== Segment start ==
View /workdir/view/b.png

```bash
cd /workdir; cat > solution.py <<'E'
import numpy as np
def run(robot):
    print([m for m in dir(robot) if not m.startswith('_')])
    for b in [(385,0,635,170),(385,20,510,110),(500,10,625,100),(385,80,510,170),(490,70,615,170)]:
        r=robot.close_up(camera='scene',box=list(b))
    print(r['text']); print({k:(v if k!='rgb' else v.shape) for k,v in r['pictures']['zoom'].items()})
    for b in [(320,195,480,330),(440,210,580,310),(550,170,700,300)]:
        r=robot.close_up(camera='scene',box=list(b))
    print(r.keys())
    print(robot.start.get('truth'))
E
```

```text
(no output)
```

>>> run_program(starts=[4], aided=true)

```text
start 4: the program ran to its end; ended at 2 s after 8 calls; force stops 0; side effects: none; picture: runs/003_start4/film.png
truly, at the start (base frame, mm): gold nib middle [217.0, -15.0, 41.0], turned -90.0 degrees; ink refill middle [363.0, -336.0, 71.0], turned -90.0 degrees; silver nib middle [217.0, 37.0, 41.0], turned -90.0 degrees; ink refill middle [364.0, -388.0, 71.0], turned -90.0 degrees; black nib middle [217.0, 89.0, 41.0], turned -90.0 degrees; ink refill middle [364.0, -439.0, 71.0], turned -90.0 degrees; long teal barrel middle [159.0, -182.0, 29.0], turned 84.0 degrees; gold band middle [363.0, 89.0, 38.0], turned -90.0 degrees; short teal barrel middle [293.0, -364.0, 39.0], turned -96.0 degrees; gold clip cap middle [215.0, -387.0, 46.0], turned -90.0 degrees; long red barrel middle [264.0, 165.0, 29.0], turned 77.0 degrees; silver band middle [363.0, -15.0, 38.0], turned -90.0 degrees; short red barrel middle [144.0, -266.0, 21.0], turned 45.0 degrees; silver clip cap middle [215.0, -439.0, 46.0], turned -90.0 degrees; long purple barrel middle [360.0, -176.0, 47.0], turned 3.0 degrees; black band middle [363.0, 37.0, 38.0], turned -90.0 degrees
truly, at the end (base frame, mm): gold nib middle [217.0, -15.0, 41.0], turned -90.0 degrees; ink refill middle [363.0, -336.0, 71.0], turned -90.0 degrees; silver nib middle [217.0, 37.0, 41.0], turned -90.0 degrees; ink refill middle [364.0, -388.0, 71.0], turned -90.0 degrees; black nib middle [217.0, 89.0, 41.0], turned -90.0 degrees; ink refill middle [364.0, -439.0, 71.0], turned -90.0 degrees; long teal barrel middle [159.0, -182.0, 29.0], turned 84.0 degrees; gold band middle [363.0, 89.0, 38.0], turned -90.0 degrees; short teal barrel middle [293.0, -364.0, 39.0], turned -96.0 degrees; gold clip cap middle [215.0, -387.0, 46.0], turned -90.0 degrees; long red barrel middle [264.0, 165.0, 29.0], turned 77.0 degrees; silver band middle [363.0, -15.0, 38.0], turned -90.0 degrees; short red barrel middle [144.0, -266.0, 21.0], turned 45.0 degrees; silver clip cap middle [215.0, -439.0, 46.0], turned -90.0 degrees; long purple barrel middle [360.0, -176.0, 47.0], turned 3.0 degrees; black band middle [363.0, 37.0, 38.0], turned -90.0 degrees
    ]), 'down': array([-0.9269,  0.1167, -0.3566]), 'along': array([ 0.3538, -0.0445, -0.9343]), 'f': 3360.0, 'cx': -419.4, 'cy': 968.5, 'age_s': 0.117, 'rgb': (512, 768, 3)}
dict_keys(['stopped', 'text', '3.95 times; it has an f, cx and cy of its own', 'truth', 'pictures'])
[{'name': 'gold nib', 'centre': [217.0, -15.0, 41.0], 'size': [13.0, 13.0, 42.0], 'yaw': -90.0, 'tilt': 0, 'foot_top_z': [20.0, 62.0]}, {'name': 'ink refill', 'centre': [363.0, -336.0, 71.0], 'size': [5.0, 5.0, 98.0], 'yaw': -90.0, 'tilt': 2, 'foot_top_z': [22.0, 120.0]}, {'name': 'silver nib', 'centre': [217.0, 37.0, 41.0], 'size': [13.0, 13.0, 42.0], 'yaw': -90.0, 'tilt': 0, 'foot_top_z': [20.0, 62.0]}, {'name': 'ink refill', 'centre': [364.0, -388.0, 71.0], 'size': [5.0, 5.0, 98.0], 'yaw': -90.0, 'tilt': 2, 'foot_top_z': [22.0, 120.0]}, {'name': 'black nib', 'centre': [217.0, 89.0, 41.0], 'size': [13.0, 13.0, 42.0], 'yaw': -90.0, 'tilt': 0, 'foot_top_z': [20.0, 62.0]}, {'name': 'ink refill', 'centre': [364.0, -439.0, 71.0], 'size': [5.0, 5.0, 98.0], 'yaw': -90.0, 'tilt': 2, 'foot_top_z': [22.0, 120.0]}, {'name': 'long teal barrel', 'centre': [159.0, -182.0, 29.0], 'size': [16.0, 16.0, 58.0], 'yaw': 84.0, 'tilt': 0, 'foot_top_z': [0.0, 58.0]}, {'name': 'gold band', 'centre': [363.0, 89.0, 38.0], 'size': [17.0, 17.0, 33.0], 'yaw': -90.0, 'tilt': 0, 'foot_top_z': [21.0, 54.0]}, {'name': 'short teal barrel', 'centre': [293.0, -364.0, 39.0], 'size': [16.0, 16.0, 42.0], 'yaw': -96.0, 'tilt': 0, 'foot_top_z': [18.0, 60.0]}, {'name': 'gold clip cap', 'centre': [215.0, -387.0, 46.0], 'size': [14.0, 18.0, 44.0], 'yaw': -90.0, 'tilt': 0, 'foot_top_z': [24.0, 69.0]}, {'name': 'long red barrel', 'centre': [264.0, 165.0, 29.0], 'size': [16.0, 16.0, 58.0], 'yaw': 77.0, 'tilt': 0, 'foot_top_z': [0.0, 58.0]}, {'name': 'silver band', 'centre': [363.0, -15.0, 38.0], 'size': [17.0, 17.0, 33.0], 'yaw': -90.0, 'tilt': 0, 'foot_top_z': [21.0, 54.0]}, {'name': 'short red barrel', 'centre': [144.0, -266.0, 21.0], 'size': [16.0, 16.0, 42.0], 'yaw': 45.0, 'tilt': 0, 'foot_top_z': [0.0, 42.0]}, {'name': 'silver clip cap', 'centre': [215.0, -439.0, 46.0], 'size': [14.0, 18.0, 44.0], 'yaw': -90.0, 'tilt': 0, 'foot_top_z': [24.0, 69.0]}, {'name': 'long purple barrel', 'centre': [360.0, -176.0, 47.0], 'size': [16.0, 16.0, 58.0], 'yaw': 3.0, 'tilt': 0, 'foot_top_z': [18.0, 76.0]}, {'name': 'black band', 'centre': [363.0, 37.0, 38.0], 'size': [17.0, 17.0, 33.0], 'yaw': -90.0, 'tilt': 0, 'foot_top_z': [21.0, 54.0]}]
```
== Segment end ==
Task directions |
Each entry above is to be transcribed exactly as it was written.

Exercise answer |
View /workdir/view/b.png

```bash
cd /workdir; cat > solution.py <<'E'
import numpy as np
def run(robot):
    print([m for m in dir(robot) if not m.startswith('_')])
    for b in [(385,0,635,170),(385,20,510,110),(500,10,625,100),(385,80,510,170),(490,70,615,170)]:
        r=robot.close_up(camera='scene',box=list(b))
    print(r['text']); print({k:(v if k!='rgb' else v.shape) for k,v in r['pictures']['zoom'].items()})
    for b in [(320,195,480,330),(440,210,580,310),(550,170,700,300)]:
        r=robot.close_up(camera='scene',box=list(b))
    print(r.keys())
    print(robot.start.get('truth'))
E
```

```text
(no output)
```

>>> run_program(starts=[4], aided=true)

```text
start 4: the program ran to its end; ended at 2 s after 8 calls; force stops 0; side effects: none; picture: runs/003_start4/film.png
truly, at the start (base frame, mm): gold nib middle [217.0, -15.0, 41.0], turned -90.0 degrees; ink refill middle [363.0, -336.0, 71.0], turned -90.0 degrees; silver nib middle [217.0, 37.0, 41.0], turned -90.0 degrees; ink refill middle [364.0, -388.0, 71.0], turned -90.0 degrees; black nib middle [217.0, 89.0, 41.0], turned -90.0 degrees; ink refill middle [364.0, -439.0, 71.0], turned -90.0 degrees; long teal barrel middle [159.0, -182.0, 29.0], turned 84.0 degrees; gold band middle [363.0, 89.0, 38.0], turned -90.0 degrees; short teal barrel middle [293.0, -364.0, 39.0], turned -96.0 degrees; gold clip cap middle [215.0, -387.0, 46.0], turned -90.0 degrees; long red barrel middle [264.0, 165.0, 29.0], turned 77.0 degrees; silver band middle [363.0, -15.0, 38.0], turned -90.0 degrees; short red barrel middle [144.0, -266.0, 21.0], turned 45.0 degrees; silver clip cap middle [215.0, -439.0, 46.0], turned -90.0 degrees; long purple barrel middle [360.0, -176.0, 47.0], turned 3.0 degrees; black band middle [363.0, 37.0, 38.0], turned -90.0 degrees
truly, at the end (base frame, mm): gold nib middle [217.0, -15.0, 41.0], turned -90.0 degrees; ink refill middle [363.0, -336.0, 71.0], turned -90.0 degrees; silver nib middle [217.0, 37.0, 41.0], turned -90.0 degrees; ink refill middle [364.0, -388.0, 71.0], turned -90.0 degrees; black nib middle [217.0, 89.0, 41.0], turned -90.0 degrees; ink refill middle [364.0, -439.0, 71.0], turned -90.0 degrees; long teal barrel middle [159.0, -182.0, 29.0], turned 84.0 degrees; gold band middle [363.0, 89.0, 38.0], turned -90.0 degrees; short teal barrel middle [293.0, -364.0, 39.0], turned -96.0 degrees; gold clip cap middle [215.0, -387.0, 46.0], turned -90.0 degrees; long red barrel middle [264.0, 165.0, 29.0], turned 77.0 degrees; silver band middle [363.0, -15.0, 38.0], turned -90.0 degrees; short red barrel middle [144.0, -266.0, 21.0], turned 45.0 degrees; silver clip cap middle [215.0, -439.0, 46.0], turned -90.0 degrees; long purple barrel middle [360.0, -176.0, 47.0], turned 3.0 degrees; black band middle [363.0, 37.0, 38.0], turned -90.0 degrees
    ]), 'down': array([-0.9269,  0.1167, -0.3566]), 'along': array([ 0.3538, -0.0445, -0.9343]), 'f': 3360.0, 'cx': -419.4, 'cy': 968.5, 'age_s': 0.117, 'rgb': (512, 768, 3)}
dict_keys(['stopped', 'text', '3.95 times; it has an f, cx and cy of its own', 'truth', 'pictures'])
[{'name': 'gold nib', 'centre': [217.0, -15.0, 41.0], 'size': [13.0, 13.0, 42.0], 'yaw': -90.0, 'tilt': 0, 'foot_top_z': [20.0, 62.0]}, {'name': 'ink refill', 'centre': [363.0, -336.0, 71.0], 'size': [5.0, 5.0, 98.0], 'yaw': -90.0, 'tilt': 2, 'foot_top_z': [22.0, 120.0]}, {'name': 'silver nib', 'centre': [217.0, 37.0, 41.0], 'size': [13.0, 13.0, 42.0], 'yaw': -90.0, 'tilt': 0, 'foot_top_z': [20.0, 62.0]}, {'name': 'ink refill', 'centre': [364.0, -388.0, 71.0], 'size': [5.0, 5.0, 98.0], 'yaw': -90.0, 'tilt': 2, 'foot_top_z': [22.0, 120.0]}, {'name': 'black nib', 'centre': [217.0, 89.0, 41.0], 'size': [13.0, 13.0, 42.0], 'yaw': -90.0, 'tilt': 0, 'foot_top_z': [20.0, 62.0]}, {'name': 'ink refill', 'centre': [364.0, -439.0, 71.0], 'size': [5.0, 5.0, 98.0], 'yaw': -90.0, 'tilt': 2, 'foot_top_z': [22.0, 120.0]}, {'name': 'long teal barrel', 'centre': [159.0, -182.0, 29.0], 'size': [16.0, 16.0, 58.0], 'yaw': 84.0, 'tilt': 0, 'foot_top_z': [0.0, 58.0]}, {'name': 'gold band', 'centre': [363.0, 89.0, 38.0], 'size': [17.0, 17.0, 33.0], 'yaw': -90.0, 'tilt': 0, 'foot_top_z': [21.0, 54.0]}, {'name': 'short teal barrel', 'centre': [293.0, -364.0, 39.0], 'size': [16.0, 16.0, 42.0], 'yaw': -96.0, 'tilt': 0, 'foot_top_z': [18.0, 60.0]}, {'name': 'gold clip cap', 'centre': [215.0, -387.0, 46.0], 'size': [14.0, 18.0, 44.0], 'yaw': -90.0, 'tilt': 0, 'foot_top_z': [24.0, 69.0]}, {'name': 'long red barrel', 'centre': [264.0, 165.0, 29.0], 'size': [16.0, 16.0, 58.0], 'yaw': 77.0, 'tilt': 0, 'foot_top_z': [0.0, 58.0]}, {'name': 'silver band', 'centre': [363.0, -15.0, 38.0], 'size': [17.0, 17.0, 33.0], 'yaw': -90.0, 'tilt': 0, 'foot_top_z': [21.0, 54.0]}, {'name': 'short red barrel', 'centre': [144.0, -266.0, 21.0], 'size': [16.0, 16.0, 42.0], 'yaw': 45.0, 'tilt': 0, 'foot_top_z': [0.0, 42.0]}, {'name': 'silver clip cap', 'centre': [215.0, -439.0, 46.0], 'size': [14.0, 18.0, 44.0], 'yaw': -90.0, 'tilt': 0, 'foot_top_z': [24.0, 69.0]}, {'name': 'long purple barrel', 'centre': [360.0, -176.0, 47.0], 'size': [16.0, 16.0, 58.0], 'yaw': 3.0, 'tilt': 0, 'foot_top_z': [18.0, 76.0]}, {'name': 'black band', 'centre': [363.0, 37.0, 38.0], 'size': [17.0, 17.0, 33.0], 'yaw': -90.0, 'tilt': 0, 'foot_top_z': [21.0, 54.0]}]
```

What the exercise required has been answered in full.